Sa mère, Marie, Madame Veuve Jeusset, décède le 29 novembre 1961 à son domicile (là où a été arrêté son fils).

Sources :

- Claudine Cardon-Hamet, Triangles rouges à Auschwitz, Le convoi politique du 6 juillet 1942, éditions Autrement, collection mémoires, Paris 2005.
- Death Books from Auschwitz, Remnants, Musée d’État d’Auschwitz-Birkenau, K.G.Saur, 1995 ; relevé des registres (incomplets) d’actes de décès du camp d’Auschwitz dans lesquels a été inscrite, du 27 juillet 1941 au 31 décembre 1943, la mort de 68 864 détenus pour la plupart immatriculés dans le camp (sans indication du numéro attribué), tome 2, page 515.
- Site Mémorial GenWeb, 92-Montrouge, relevé de Claude Richard (08-2006).
- Bureau des archives des victimes des conflits contemporains (BAVCC), ministère de la Défense, Caen, dossier de Pierre Jeusset, cote 21.p.465.790, recherches de Ginette Petiot (message 12-2013).

MÉMOIRE VIVE

(dernière mise à jour, le 17-12-2013)

Cette notice biographique doit être considérée comme un document provisoire fondé sur les archives et témoignages connus à ce jour.
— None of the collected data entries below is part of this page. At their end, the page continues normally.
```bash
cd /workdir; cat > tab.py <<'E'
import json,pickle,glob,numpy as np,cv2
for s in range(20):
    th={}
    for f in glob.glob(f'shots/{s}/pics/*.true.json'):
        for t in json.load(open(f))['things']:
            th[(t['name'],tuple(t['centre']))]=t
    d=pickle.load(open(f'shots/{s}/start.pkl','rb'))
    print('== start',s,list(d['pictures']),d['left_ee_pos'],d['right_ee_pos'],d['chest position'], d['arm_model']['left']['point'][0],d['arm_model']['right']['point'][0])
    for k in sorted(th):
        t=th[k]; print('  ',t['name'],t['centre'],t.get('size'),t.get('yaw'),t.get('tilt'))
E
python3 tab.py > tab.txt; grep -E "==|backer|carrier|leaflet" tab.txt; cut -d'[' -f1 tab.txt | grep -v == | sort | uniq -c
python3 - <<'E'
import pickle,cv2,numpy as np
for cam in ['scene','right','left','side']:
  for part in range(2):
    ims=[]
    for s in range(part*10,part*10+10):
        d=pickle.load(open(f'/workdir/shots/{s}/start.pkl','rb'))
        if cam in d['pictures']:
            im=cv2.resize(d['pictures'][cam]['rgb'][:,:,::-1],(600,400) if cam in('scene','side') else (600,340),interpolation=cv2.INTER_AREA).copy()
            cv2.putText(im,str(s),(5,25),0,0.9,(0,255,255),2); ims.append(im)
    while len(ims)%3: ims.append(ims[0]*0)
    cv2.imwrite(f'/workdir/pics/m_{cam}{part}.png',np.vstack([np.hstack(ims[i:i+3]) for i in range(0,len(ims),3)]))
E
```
Vous êtes invité à corriger les erreurs qui auraient pu s’y glisser et/ou à la compléter avec les informations dont vous disposez (en indiquant vos sources).

En hommage à Roger Arnould (1914-1994), Résistant, rescapé de Buchenwald, documentaliste de la FNDIRP qui a initié les recherches sur le convoi du 6 juillet 1942.

[1] Montrouge : jusqu’à la loi du 10 juillet 1964, cette commune fait partie du département de la Seine, qui inclut Paris et de nombreuses villes de la “petite couronne”, dont la “ceinture rouge” des municipalités dirigées par des maires communistes (transfert administratif effectif en janvier 1968).